Labeled unranked trees are used as a model of XML documents, and logical languages for them have been studied actively over the past several years. Such logics have different purposes: some are better suited for extracting data, some for expressing navigational properties, and some make it easy to relate complex properties of trees to the existence of tree automata for those properties. Furthermore, logics differ significantly in their model-checking properties, their automata models, and their behavior on ordered and unordered trees. In this talk I survey logics for unranked trees.

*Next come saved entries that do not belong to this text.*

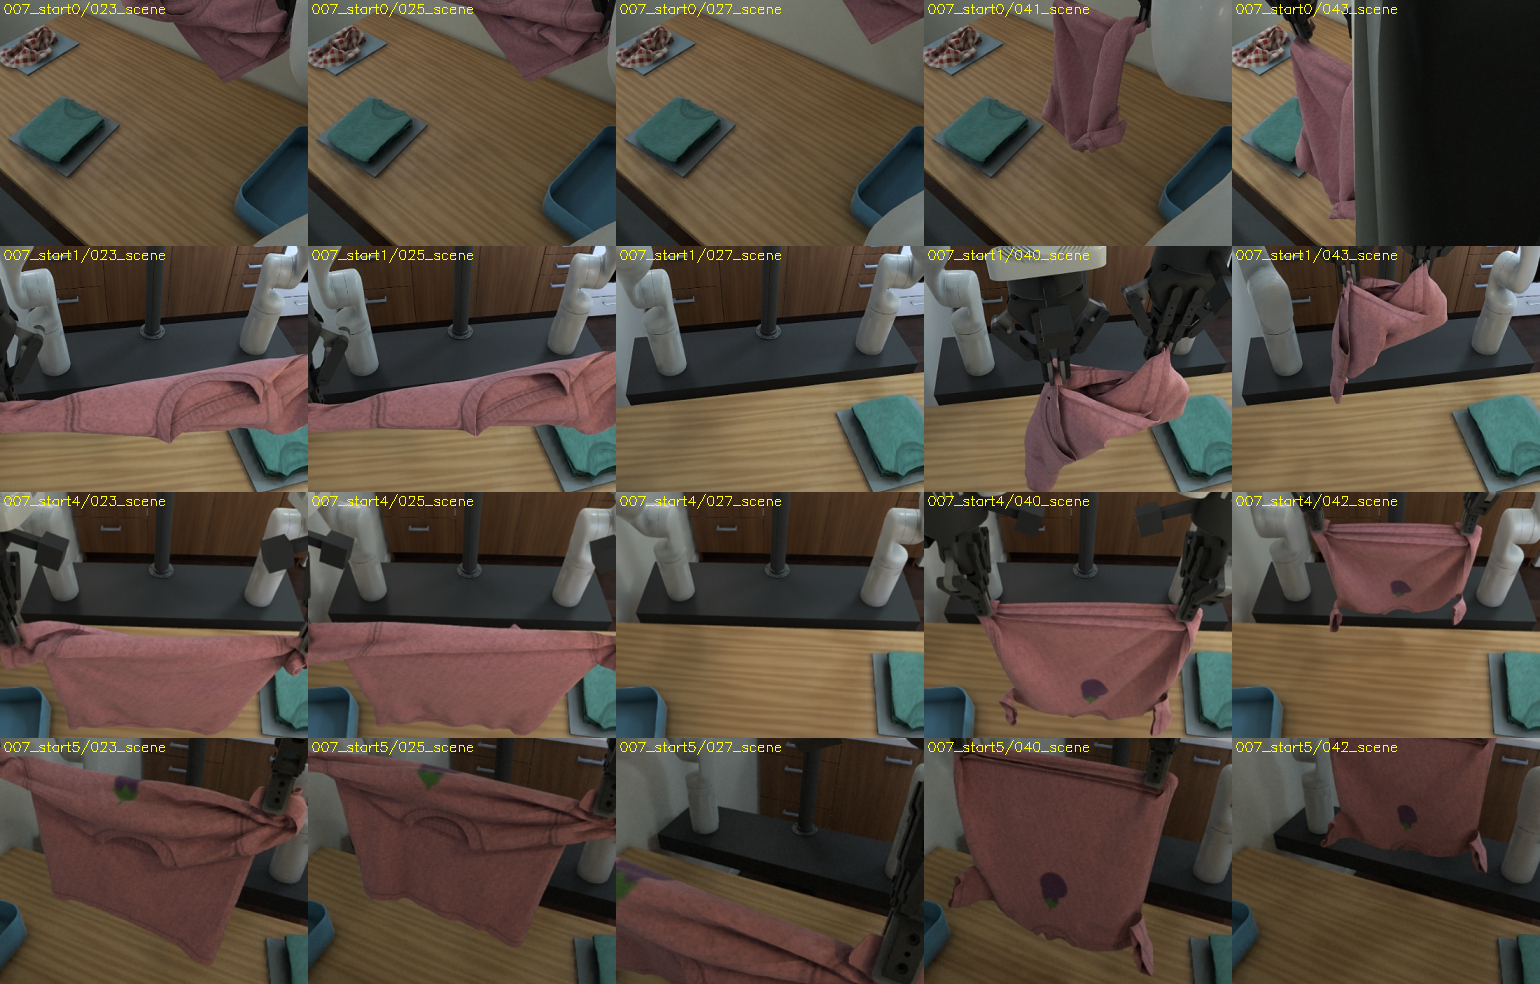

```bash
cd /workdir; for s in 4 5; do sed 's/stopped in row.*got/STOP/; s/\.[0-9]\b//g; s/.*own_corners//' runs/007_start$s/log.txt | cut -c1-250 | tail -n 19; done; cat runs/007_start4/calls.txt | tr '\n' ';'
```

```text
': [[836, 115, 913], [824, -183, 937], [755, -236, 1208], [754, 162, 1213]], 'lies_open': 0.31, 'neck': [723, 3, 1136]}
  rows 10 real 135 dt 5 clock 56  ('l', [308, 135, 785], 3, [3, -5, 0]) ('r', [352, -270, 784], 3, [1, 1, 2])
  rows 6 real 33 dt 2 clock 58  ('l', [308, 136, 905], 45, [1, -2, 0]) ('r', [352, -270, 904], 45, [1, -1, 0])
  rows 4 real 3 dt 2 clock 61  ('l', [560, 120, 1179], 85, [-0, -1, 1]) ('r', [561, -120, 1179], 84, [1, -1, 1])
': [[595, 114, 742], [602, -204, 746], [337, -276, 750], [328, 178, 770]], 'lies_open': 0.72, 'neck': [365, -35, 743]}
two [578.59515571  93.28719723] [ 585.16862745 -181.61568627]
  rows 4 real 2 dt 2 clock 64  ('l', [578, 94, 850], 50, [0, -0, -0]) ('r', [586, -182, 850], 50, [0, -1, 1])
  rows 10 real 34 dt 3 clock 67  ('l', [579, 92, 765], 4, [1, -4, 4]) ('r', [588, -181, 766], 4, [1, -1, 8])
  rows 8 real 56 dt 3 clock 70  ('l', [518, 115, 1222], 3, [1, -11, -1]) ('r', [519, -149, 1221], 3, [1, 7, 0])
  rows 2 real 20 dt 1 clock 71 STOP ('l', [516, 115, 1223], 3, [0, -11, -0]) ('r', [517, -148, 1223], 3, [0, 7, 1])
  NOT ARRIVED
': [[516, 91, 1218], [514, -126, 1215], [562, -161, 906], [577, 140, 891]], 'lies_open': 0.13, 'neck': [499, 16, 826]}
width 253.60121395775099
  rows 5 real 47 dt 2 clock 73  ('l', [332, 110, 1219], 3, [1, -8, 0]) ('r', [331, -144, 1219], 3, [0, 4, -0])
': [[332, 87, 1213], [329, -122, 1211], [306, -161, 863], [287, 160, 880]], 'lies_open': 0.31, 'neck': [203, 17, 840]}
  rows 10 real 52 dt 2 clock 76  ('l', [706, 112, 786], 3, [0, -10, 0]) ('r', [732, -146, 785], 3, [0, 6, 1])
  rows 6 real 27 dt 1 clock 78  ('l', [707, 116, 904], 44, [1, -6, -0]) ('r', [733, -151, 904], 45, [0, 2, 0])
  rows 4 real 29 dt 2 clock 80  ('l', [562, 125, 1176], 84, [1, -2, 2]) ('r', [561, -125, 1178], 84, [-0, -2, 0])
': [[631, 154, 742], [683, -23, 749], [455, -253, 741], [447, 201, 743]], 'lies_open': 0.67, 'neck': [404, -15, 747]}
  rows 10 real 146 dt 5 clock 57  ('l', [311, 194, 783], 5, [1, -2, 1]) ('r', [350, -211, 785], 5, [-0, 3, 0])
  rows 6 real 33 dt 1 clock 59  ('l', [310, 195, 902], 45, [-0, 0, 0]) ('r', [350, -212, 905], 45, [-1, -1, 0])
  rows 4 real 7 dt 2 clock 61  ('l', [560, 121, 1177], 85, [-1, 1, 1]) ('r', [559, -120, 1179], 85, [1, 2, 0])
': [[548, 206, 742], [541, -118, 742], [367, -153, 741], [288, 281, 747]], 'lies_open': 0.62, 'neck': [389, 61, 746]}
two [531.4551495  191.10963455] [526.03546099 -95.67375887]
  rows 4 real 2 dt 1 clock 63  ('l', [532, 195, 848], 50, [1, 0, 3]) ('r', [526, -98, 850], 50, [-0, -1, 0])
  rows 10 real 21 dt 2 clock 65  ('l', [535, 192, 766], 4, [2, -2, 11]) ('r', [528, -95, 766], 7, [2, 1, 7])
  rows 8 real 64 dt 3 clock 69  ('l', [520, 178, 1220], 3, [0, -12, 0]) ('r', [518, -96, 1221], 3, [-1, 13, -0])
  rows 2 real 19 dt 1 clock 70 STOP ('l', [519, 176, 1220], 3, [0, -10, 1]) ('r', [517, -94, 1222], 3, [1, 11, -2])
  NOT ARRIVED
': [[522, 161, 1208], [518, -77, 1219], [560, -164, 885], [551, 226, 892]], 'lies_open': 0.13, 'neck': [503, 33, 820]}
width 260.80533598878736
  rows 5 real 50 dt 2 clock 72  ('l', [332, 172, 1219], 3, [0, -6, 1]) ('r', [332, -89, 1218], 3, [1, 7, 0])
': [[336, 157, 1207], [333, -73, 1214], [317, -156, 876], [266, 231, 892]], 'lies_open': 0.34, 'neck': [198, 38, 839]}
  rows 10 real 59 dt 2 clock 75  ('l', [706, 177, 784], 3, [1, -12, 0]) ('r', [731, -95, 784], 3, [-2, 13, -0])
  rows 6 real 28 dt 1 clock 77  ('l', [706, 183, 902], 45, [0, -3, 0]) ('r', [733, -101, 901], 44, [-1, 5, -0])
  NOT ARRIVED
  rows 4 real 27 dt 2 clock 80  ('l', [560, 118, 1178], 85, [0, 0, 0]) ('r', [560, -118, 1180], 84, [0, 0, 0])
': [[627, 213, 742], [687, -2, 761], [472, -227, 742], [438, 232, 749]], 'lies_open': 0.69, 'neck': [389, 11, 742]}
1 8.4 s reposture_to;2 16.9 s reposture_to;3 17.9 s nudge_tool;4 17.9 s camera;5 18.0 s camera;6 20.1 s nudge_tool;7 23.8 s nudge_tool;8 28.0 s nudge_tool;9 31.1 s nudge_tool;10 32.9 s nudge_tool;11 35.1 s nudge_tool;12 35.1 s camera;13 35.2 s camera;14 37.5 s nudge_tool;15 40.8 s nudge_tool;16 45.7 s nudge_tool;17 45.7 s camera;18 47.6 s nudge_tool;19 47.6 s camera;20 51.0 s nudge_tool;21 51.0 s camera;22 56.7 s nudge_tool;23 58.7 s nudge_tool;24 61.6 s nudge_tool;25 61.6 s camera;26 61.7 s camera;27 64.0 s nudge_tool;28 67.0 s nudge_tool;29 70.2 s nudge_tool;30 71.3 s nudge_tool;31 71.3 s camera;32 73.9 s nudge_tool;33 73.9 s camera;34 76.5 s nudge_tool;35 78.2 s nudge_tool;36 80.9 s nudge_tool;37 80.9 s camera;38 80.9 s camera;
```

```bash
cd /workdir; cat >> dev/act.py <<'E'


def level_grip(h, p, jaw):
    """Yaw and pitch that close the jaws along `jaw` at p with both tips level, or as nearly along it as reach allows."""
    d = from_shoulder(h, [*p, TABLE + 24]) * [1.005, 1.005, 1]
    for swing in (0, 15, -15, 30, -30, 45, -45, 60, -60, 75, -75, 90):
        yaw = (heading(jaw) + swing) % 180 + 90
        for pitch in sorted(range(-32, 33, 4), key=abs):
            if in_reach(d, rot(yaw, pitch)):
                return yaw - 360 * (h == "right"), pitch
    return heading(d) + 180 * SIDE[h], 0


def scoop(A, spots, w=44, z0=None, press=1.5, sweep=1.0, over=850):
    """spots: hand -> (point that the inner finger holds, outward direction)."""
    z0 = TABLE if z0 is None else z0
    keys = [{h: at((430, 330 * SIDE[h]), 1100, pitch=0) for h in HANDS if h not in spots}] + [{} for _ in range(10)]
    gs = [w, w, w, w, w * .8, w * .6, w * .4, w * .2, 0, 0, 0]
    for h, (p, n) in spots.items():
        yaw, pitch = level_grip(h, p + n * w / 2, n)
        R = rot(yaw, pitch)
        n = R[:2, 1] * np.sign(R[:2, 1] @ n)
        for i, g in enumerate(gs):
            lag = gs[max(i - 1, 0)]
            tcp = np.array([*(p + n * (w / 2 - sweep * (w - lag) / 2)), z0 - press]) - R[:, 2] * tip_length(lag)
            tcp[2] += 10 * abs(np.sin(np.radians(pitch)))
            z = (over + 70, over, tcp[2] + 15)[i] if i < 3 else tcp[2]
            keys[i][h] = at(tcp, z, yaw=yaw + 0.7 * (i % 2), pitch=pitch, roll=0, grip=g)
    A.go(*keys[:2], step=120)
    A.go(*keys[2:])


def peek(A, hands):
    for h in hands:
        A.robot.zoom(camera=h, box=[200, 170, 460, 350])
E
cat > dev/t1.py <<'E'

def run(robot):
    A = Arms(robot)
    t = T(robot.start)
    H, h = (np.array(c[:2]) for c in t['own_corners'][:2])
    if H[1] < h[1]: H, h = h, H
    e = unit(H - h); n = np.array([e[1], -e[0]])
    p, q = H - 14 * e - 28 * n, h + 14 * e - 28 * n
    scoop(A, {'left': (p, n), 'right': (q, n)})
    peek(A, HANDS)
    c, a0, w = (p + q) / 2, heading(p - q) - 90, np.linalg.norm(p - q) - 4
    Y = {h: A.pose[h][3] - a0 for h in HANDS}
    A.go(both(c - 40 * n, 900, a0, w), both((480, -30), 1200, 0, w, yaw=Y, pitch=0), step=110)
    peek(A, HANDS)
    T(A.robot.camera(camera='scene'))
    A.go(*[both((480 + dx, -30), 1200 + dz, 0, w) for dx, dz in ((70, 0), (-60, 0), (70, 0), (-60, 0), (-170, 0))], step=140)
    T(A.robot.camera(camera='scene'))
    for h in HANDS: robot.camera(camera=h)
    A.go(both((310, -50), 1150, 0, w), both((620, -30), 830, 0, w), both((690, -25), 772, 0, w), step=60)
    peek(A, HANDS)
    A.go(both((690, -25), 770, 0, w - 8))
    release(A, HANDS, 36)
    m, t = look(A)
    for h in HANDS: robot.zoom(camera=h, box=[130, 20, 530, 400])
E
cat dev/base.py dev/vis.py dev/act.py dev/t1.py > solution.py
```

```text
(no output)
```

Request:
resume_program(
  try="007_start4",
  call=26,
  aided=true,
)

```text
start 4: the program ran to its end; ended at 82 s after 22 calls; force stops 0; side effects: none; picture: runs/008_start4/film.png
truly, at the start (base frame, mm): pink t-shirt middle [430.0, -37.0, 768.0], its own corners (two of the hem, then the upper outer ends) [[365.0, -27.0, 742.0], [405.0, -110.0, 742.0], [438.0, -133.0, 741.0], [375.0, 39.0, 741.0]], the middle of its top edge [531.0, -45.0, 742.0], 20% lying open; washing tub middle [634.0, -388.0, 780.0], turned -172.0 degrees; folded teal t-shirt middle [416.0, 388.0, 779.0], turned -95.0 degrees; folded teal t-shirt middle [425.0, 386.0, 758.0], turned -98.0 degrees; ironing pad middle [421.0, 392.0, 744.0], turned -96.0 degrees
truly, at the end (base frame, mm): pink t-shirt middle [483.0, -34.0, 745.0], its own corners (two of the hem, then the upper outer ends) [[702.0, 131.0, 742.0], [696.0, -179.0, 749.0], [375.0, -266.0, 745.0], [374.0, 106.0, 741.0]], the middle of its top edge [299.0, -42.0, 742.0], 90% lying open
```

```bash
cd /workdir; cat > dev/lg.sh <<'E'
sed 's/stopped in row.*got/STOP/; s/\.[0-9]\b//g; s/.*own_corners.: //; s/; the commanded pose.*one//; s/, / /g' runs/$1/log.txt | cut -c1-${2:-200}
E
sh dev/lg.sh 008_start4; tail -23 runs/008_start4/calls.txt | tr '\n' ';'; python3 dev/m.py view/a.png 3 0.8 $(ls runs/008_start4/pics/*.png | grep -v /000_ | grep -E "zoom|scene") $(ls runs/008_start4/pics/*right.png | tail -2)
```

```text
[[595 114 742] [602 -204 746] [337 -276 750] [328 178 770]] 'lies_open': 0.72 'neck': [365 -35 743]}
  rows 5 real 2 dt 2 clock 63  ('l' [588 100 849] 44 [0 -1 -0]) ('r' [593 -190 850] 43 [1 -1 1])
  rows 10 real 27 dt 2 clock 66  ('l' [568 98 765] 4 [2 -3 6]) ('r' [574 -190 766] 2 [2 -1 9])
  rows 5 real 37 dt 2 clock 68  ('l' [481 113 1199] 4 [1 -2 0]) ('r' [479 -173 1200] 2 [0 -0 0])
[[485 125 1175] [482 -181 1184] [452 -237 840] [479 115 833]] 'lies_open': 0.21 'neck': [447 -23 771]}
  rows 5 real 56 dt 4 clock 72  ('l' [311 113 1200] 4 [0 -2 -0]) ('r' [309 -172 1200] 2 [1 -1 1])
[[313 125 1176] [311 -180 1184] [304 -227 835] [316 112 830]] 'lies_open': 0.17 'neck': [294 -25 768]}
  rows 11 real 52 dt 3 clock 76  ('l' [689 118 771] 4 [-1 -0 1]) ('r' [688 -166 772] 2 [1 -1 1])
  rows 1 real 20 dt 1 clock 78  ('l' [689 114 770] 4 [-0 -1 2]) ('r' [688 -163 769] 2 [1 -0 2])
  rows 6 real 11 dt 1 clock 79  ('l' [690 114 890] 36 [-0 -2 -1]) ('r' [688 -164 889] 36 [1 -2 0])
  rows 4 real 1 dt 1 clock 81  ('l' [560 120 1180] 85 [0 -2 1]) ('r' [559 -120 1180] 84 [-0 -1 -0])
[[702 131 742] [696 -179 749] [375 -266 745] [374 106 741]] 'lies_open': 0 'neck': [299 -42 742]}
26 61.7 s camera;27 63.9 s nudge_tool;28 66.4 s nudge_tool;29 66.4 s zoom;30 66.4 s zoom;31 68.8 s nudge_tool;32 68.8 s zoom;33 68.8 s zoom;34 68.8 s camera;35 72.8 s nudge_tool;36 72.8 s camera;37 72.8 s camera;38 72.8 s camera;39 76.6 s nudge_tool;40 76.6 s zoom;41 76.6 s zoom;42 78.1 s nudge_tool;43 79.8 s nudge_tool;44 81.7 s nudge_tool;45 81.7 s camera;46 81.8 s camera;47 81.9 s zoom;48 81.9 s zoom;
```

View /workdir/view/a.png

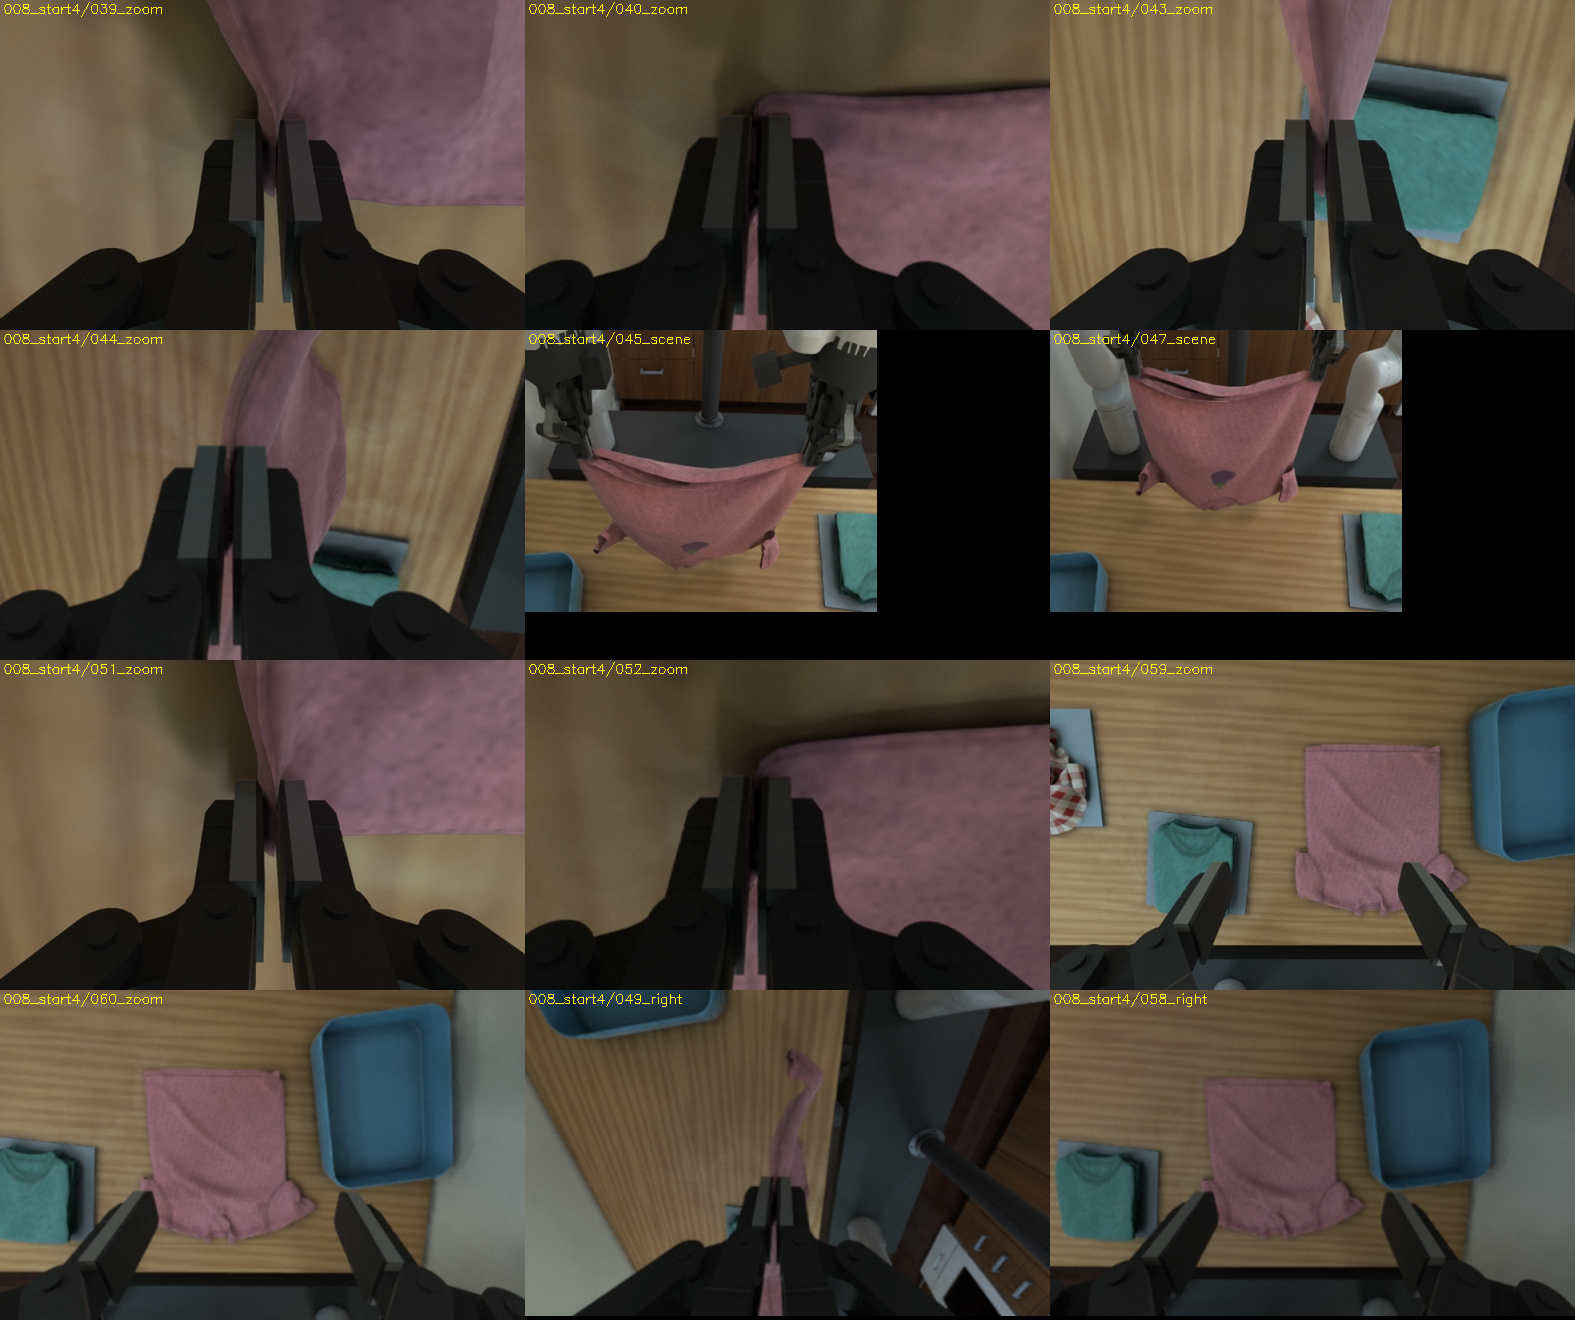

Научная биография Леонида Либкина

Leonid Libkin has recently been appointed a Marie Curie Chair at the University of Edinburgh. He is currently a Professor of Computer Science at the University of Toronto, and prior to joining Toronto in 2000 he was a member of research staff in the Computing Sciences Research Center at Bell Laboratories in Murray Hill. He received his MSc degree in Moscow, Russia, and his PhD from the University of Pennsylvania in 1994. His research interests are in the areas of databases and applications of logic in computer science; in the past he also worked in lattice theory and universal algebra. He has (co)authored 3 books and over 120 technical papers. He was the recepient of Premier's Research Excellence Award in 2001, and three best paper awards. He has given a dozen invited conference talks, has served on over 25 program committees, three of which he chaired, and is serving on several editorial boards.